Frequently Asked Questions

How much have South Dakota home prices risen in the last year?

According to the FHFA index (FRED series SDSTHPI), the South Dakota House Price Index rose from 616.25 in Q1 2025 to 642.33 in Q1 2026 — an increase of 26.08 index points, or 4.2%.

How much have prices risen over the past five years?

The index stood at 426.75 in Q1 2021. By Q1 2026 it reached 642.33, a gain of 215.58 index points, or 50.5% over five years. This reflects both the pandemic-era surge and continued appreciation since.

Is South Dakota’s housing market still going up in 2026?

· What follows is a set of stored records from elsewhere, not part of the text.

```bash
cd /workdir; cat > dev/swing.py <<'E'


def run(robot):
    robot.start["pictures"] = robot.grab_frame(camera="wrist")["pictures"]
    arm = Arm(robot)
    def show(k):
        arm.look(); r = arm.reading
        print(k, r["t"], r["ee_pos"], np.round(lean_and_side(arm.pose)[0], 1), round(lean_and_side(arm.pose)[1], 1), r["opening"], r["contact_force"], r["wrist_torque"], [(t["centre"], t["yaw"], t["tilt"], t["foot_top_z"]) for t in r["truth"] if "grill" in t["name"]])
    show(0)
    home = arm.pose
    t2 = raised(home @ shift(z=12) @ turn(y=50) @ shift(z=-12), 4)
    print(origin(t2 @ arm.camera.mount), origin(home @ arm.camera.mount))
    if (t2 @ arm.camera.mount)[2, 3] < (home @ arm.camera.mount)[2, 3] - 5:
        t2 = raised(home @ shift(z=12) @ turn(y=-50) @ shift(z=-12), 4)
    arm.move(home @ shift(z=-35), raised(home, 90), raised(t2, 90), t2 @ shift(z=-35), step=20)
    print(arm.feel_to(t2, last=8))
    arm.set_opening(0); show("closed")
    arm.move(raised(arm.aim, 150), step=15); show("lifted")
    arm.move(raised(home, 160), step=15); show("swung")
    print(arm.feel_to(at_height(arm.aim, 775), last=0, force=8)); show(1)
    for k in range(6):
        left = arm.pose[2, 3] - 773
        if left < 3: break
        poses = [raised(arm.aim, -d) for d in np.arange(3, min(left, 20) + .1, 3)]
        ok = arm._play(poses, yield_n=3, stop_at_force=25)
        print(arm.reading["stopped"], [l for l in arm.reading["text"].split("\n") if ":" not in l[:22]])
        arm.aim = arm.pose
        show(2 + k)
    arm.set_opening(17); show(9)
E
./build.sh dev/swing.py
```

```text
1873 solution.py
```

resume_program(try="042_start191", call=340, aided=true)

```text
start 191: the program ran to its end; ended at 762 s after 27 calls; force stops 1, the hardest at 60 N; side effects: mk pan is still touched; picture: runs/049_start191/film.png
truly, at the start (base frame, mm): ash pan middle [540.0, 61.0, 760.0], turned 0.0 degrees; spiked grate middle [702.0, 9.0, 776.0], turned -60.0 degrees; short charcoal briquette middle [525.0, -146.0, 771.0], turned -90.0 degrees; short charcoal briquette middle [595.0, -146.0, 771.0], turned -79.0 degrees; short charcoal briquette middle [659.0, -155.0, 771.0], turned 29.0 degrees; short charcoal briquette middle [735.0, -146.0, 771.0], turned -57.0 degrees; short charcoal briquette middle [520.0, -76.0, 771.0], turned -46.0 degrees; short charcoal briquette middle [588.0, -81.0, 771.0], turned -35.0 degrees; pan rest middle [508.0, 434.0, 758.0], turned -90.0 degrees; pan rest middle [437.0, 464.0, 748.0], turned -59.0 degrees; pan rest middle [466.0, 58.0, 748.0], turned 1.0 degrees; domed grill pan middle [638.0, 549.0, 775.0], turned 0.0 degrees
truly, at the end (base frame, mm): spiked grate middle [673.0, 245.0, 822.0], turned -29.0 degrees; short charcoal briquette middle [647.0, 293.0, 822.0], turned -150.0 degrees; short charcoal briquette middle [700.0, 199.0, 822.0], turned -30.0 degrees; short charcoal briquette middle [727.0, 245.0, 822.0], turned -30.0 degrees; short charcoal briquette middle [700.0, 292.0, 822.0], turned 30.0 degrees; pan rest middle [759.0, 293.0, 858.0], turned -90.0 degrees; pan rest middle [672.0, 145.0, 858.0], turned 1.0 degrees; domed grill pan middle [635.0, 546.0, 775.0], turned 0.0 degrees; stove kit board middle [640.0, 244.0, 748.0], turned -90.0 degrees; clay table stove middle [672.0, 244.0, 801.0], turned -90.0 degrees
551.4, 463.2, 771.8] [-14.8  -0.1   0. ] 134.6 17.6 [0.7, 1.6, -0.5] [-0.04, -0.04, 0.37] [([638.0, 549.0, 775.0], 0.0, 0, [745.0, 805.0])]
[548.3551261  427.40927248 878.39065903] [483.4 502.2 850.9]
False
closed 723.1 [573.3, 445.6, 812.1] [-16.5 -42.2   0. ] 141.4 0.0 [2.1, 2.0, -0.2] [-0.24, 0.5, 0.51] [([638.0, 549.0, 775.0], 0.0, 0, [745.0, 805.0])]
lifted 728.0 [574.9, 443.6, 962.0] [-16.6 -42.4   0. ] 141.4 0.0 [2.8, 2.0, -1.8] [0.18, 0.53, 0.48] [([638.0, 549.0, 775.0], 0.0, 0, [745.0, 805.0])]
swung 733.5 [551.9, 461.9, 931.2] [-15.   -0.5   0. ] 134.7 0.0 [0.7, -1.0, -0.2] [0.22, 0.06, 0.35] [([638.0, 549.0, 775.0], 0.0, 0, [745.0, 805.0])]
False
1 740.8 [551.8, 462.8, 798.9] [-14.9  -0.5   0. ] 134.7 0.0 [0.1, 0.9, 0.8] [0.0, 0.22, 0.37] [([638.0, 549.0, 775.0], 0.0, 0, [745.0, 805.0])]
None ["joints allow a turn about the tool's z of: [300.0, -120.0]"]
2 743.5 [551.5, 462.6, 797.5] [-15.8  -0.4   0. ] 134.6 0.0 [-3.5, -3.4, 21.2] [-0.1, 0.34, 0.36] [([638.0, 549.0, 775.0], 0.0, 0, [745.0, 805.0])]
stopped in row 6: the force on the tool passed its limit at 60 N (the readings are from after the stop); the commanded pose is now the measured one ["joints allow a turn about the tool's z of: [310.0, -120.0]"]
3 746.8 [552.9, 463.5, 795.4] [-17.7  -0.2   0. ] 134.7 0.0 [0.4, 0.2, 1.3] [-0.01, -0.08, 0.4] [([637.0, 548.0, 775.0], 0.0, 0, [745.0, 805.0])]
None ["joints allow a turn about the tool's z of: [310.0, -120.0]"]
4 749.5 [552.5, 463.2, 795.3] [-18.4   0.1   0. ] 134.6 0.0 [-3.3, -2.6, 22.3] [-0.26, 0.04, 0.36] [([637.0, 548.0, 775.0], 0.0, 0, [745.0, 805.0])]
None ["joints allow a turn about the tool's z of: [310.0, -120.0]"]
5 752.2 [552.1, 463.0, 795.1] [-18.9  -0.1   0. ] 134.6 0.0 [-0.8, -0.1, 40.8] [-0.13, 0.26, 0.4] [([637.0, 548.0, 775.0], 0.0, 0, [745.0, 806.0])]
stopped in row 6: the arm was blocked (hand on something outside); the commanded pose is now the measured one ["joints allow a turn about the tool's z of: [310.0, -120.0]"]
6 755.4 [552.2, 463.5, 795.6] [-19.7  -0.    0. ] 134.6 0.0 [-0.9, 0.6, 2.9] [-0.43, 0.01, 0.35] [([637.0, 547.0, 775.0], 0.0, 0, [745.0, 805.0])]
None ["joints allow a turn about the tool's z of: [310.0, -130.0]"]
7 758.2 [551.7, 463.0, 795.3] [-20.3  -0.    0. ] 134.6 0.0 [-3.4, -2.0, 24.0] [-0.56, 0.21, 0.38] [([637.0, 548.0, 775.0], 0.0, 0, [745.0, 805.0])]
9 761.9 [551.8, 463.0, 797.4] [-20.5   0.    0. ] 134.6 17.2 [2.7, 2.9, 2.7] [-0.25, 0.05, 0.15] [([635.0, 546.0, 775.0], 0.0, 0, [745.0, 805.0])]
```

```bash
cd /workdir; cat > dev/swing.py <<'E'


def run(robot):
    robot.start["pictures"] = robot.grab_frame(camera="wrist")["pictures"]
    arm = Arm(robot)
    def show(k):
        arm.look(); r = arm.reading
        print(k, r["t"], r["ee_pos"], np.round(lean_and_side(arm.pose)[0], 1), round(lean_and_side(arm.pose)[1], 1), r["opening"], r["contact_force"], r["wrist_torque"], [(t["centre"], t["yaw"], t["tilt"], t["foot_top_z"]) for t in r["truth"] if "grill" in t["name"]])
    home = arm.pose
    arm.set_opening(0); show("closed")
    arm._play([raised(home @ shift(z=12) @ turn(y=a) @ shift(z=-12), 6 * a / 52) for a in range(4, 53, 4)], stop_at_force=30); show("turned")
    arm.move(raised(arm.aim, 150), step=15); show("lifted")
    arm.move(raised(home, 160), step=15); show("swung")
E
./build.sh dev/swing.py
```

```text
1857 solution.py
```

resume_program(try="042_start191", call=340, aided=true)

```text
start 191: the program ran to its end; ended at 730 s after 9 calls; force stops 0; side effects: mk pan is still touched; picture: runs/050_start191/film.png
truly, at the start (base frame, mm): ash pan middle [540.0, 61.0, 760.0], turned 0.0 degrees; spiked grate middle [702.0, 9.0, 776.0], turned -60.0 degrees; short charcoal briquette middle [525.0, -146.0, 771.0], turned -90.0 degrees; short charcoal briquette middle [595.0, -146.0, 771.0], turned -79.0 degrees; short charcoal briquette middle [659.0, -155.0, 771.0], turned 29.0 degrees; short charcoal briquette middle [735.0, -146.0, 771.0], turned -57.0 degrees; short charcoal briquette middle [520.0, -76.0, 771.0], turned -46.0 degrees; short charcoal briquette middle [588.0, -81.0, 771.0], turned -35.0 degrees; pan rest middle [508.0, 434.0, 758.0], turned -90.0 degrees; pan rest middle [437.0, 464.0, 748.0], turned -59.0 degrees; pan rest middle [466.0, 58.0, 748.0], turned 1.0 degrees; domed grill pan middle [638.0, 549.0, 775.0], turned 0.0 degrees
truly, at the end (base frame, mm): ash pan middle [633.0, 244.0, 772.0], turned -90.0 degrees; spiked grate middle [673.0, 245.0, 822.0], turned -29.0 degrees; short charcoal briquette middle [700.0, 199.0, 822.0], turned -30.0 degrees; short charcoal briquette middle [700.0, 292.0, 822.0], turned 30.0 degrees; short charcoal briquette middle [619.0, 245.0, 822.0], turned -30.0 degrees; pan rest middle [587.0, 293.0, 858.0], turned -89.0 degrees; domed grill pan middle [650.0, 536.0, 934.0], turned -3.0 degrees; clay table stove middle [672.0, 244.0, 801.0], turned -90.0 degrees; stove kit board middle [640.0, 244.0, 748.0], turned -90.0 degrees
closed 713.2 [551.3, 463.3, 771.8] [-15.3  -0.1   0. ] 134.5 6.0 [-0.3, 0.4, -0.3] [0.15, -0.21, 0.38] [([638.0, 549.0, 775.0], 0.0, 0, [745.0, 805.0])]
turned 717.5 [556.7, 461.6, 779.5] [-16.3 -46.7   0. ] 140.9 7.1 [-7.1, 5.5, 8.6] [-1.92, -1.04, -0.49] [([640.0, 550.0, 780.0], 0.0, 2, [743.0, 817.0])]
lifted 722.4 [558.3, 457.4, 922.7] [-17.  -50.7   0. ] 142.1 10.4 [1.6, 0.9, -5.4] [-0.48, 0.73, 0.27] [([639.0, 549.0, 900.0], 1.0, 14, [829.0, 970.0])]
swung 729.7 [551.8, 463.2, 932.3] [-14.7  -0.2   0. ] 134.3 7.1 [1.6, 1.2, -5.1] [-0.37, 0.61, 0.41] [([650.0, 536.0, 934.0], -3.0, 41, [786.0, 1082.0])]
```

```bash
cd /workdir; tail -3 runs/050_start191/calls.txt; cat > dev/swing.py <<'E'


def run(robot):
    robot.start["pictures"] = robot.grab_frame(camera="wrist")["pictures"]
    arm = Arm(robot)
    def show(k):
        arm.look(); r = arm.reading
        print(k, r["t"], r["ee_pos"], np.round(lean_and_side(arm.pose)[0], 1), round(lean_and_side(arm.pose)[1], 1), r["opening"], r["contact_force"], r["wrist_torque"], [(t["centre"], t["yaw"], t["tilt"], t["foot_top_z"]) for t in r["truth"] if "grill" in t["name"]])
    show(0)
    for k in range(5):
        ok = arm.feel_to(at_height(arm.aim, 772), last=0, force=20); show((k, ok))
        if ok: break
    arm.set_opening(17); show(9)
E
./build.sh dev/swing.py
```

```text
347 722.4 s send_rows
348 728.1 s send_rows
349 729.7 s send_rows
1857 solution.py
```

Yes, based on FHFA data. The index has risen every quarter shown in the dataset, and the Q1 2026 reading of 642.33 is the highest on record in this series. The rate of increase has moderated from pandemic highs, but no quarterly decline appears in the data.

What is the FHFA House Price Index and does it reflect all South Dakota homes?

The FHFA all-transactions index tracks repeat sales of properties financed through conforming Fannie Mae or Freddie Mac mortgages. It is a solid gauge of broad appreciation trends but excludes cash sales and jumbo loans, and reports a single statewide figure that does not break out individual cities like Sioux Falls or Rapid City separately.